I like to think that some of the code your dad wrote is still in production (or at least has been longer than I'm on earth), while most of the stuff I wrote in the last 3 years will be soon rot and will disappear along with the virtual machine it's running in

TechnikEmpire commented 6 years ago

This is a neat repo. I randomly got here after I typo'd "githun" in google.

leaout commented 6 years ago

You have a excellent dad!

nirholas commented 6 years ago

Awesome!

runvnc commented 6 years ago

Thanks a lot guys. I really thought this would just have a very minor level of interest related to the old programming languages etc. Thanks for the kind comments about my dad and his code.

rcholic commented 6 years ago

It's never too old to learn.

Your great Dad is a great example.

I think You probably want to donate the resume to a computer/technology museum, as I don't know many of the languages your dad used.

Thank you very much for sharing. Best wishes to your Dad and your family

ggariepy commented 6 years ago

Congratulations to your Dad on a good career. I'm old enough to have learned COBOL in college back in the 1980s but I never used it in my career. I hope that some day, 42 years from now, my resume appears on Github just like your dad's did.

attaradev commented 6 years ago

I feel inspired by reading the resume. It has opened my mind to many things, more especially looking at my work with a future perspective.

HZSamir commented 6 years ago

Give him our love :)

simon-fraser commented 6 years ago

This is a fascinating look into programming history, thanks for sharing :)

ethikz commented 6 years ago

This is golden! Thanks for sharing and like @rcholic said, I would keep this and make a copy for yourself and donate the original to some sort of computer/technology museum.

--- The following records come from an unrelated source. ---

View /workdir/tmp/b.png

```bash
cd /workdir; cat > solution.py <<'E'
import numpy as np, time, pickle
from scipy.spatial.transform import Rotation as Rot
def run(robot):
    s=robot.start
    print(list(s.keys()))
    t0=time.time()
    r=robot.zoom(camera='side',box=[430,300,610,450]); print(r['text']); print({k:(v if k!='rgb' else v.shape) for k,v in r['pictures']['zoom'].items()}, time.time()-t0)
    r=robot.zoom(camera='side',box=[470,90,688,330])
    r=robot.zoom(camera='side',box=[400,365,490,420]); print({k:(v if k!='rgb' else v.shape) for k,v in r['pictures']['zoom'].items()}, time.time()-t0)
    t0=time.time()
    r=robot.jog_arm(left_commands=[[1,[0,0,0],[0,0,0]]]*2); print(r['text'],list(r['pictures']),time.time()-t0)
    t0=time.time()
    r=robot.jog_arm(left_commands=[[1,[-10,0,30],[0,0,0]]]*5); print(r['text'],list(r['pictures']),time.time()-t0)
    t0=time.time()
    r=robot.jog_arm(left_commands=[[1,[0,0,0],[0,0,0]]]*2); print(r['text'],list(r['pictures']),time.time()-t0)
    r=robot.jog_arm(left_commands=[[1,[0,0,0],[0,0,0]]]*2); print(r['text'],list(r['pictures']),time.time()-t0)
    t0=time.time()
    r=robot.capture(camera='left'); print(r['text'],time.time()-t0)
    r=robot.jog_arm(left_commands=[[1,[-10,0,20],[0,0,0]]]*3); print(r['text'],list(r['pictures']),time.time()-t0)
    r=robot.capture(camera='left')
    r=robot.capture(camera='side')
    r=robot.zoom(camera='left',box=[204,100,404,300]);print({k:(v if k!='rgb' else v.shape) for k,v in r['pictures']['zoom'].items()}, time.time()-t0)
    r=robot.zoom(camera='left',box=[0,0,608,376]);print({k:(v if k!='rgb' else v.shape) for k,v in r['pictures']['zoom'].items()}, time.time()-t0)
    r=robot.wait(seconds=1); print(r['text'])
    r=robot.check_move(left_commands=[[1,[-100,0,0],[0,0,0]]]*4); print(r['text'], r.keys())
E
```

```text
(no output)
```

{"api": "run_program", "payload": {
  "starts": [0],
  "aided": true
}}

I want thank him for his work and laying the foundation / paving the way for modern development. A pioneer of sorts.

ebrahimkarimi commented 5 years ago

You have a great dad! And yes it's a brilliant idea to donate it to museum but you are the one makes the call Please like if you are agree 😊

Lissy93 commented 2 years ago

They don't make programmers like this anymore. These were serious technologies, and back then you couldn't just copy paste every other line from StackOverflow and refresh the page. Respect to your Dad, what a true legend! Hope that he, and your family is staying well xx

runvnc commented 2 years ago

Thank you so much. Unfortunately, my father passed away a few years ago. He was 93. The reality is that his mind was mostly gone well before his body.

Thank you so much to everyone for all of the kind words.

mushis commented 2 years ago

i'de recommend to hide personal stuff, like address. great cv ;)

esmaeelE commented 2 years ago

Thank you so much. Unfortunately, my father passed away a few years ago. He was 93. The reality is that his mind was mostly gone well before his body.

Thank you so much to everyone for all of the kind words.

R.I.P

kana800 commented 2 years ago

I really love how this Resume looks ! The formatting is just amazing, simple and precise

mattpogue commented 2 years ago

What I love most - in the 37 years listed ('43 - '80), he worked for 4 employers, one of them for 24 years. I've been in IT for 25 years and my full resume is 10 pages long to include all the different employers! And other than the experience, I have very little to show for it in terms of retirement. Welcome to the Tech Gilded Age where the billionaires thrive while the rest of us toil. If I make it to 92, I'll probably still be working....

teamtoodle-mj commented 2 years ago

His story is history!

m6502 commented 2 years ago

Thanks for sharing :-)

celtic-coder commented 2 months ago

Hi Jason (@runvnc),

Following your PR for the Scroll repo, I took a look at your GitHub profile, found your Hacker News comment about AI, and then stumbled on the HN posts about your Dad's resume repo.

I see that it was posted first in 2018 and then again in 2022. I must have come across it when it was last posted, because I had already starred the repo.

Your Dad was very accomplished, and this repo is a brilliant snapshot of your Dad's career and a great memory of him. I also learned both COBOL and Fortran in college in the late 70s, so this resonated very much with me also.

Thanks for taking the time to set this up. You can tell from the comments, both on HN and in this repo, that it means a lot to those who have read it.